Bei einem Machtkampf zwischen Schüler*in und Lehrperson spielen die Eltern eine massgebliche Rolle. Mit allenfalls abwertenden Kommentaren über die Lehrperson und über die Schule fördern sie die rebellische Haltung ihrer Tochter oder ihres Sohnes. Motivieren sie dagegen ihr Kind zur Mitarbeit in der Schule, lassen die Spannungen nach.

Wenn zwischen einer Lehrperson und einem Kind ein ausgesprochen schwieriges Verhältnis herrscht, sollten die Eltern frühzeitig das gemeinsame Gespräch suchen. Im direkten Dialog können Unklarheiten und Missverständnisse angesprochen sowie Lösungen gefunden werden, bevor die Fronten verhärtet sind. Unter Umständen wirkt ein Klassenwechsel entspannend. Nötigenfalls können auch Schulsozialarbeiterinnen und Schulpsychologen beratend miteinbezogen werden.

Herausforderungen erfolgreich meistern

Ein weiterer Grund für negativ prägende Schulerfahrungen sind Reifeverzögerungen. Andere favorisieren nur bestimmte Fächer, für alle weiteren bringen sie nur geringes Interesse auf. Der Schulunterricht ist für sie eine weitgehend frustrierende und demotivierende Tortur. Auch in diesen Situationen müssen Eltern frühzeitig das Gespräch mit der Lehrperson oder der Schulleitung suchen. Andernfalls wird der Schulbesuch zur dauerhaften Quälerei.

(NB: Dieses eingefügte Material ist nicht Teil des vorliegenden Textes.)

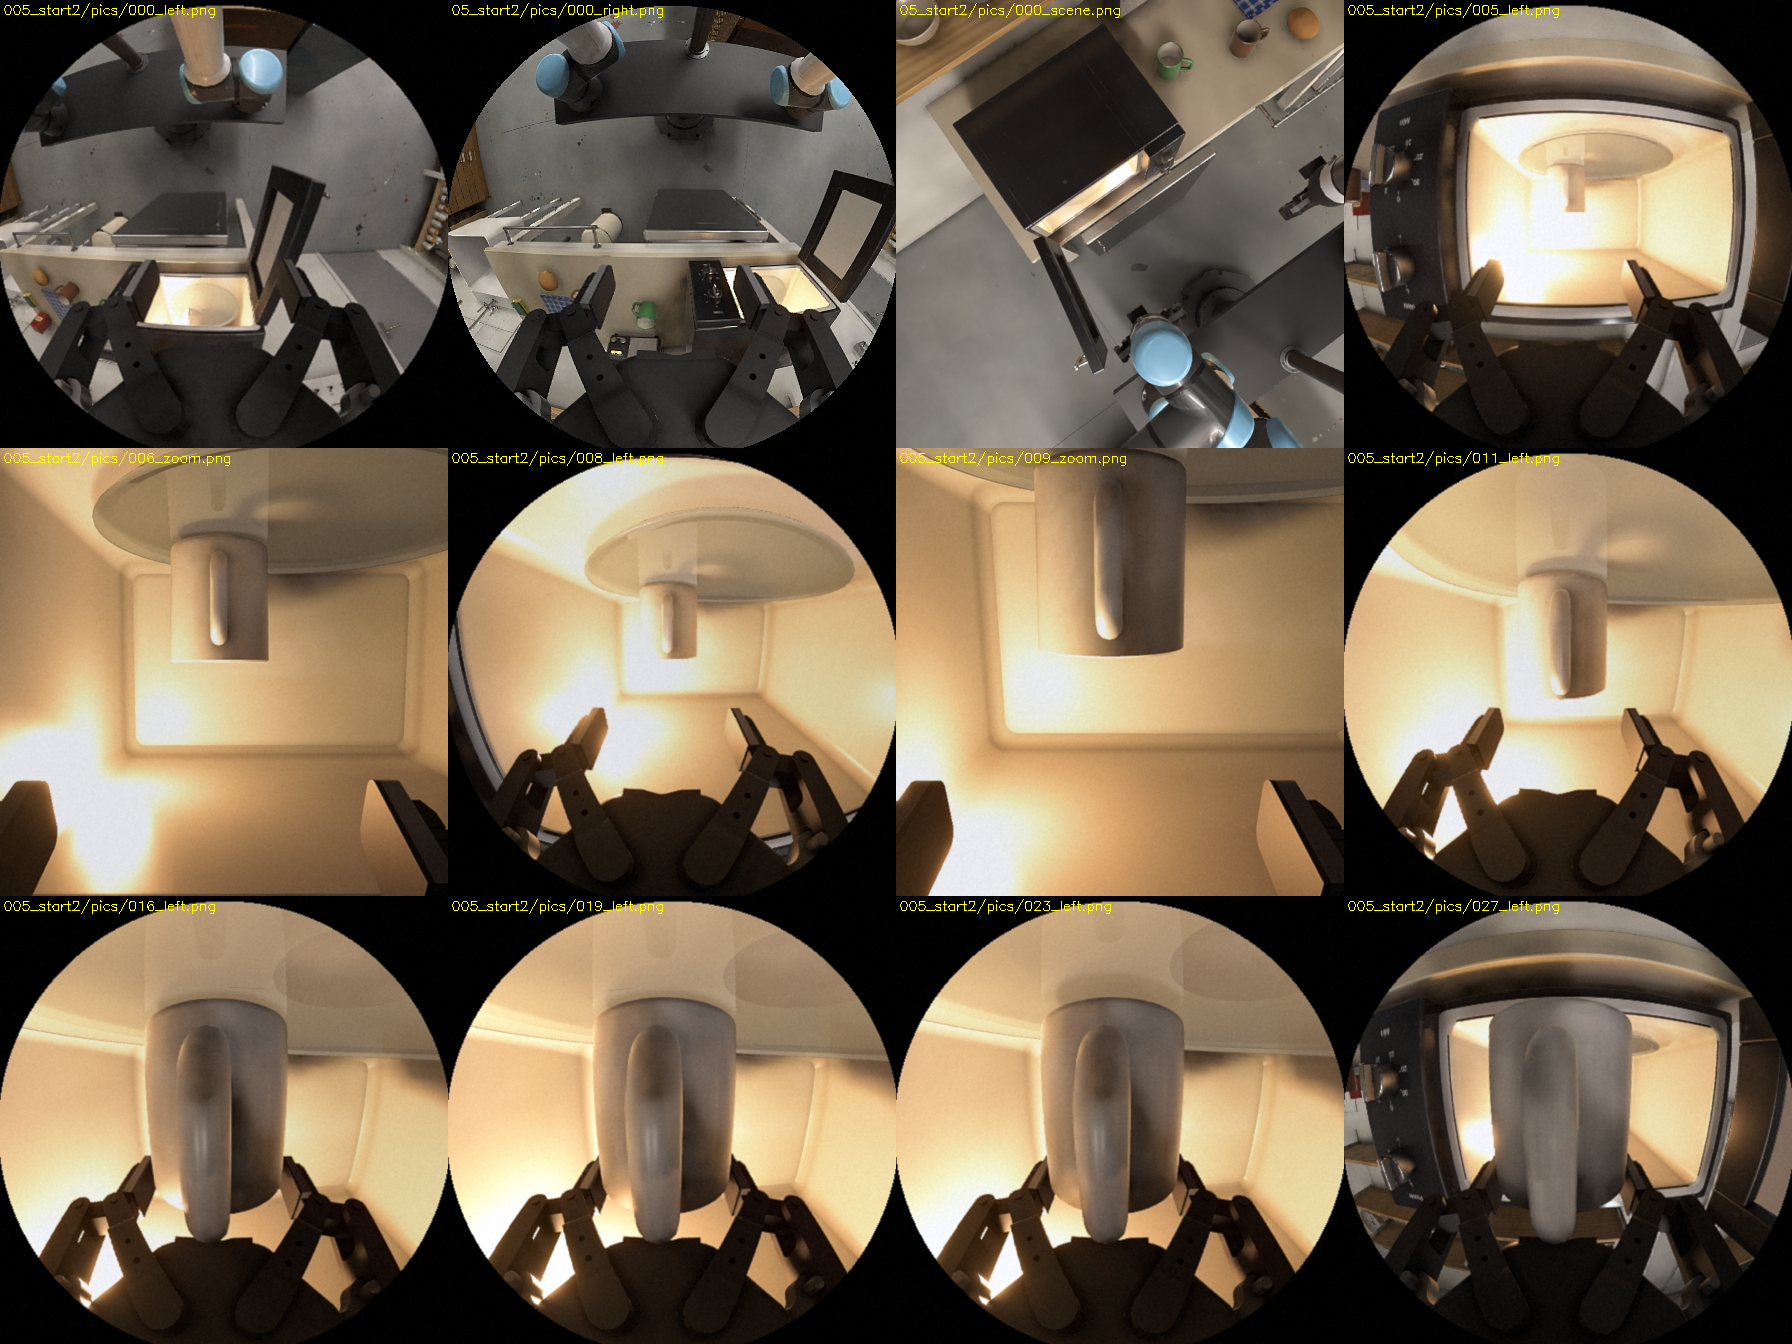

Junge wird von Mitschülern schickaniert

Um motiviert zu bleiben, benötigen Mädchen und Buben immer wieder Erfolgserlebnisse. Diese können auch im ausserschulischen Bereich, im Sport, in der Musik, beim Fotografieren oder in einer anderen Leidenschaft, erfolgen.

«Um ein stabiles Selbstwertgefühl zu entwickeln, brauchen Kinder Situationen, die sie alleine oder mit leichter Unterstützung bewältigen können. Andernfalls erleben sie sich wehrlos ausgeliefert: sie geraten leicht in die Opferrolle, aus der sie nur schwer wieder herausfinden.»
Adrian Zeller

Raus aus Überforderung und Opferrolle

Kinder wachsen an ihren Aufgaben; dabei ist der Grat zur Überforderung schmal. Im Gegensatz zu Erwachsenen verfügen Kinder und Jugendliche über wenig Lebenserfahrung. Viele Situationen im Alltag sind für sie neu. Sie haben noch kein Repertoire an Handlungsmöglichkeiten.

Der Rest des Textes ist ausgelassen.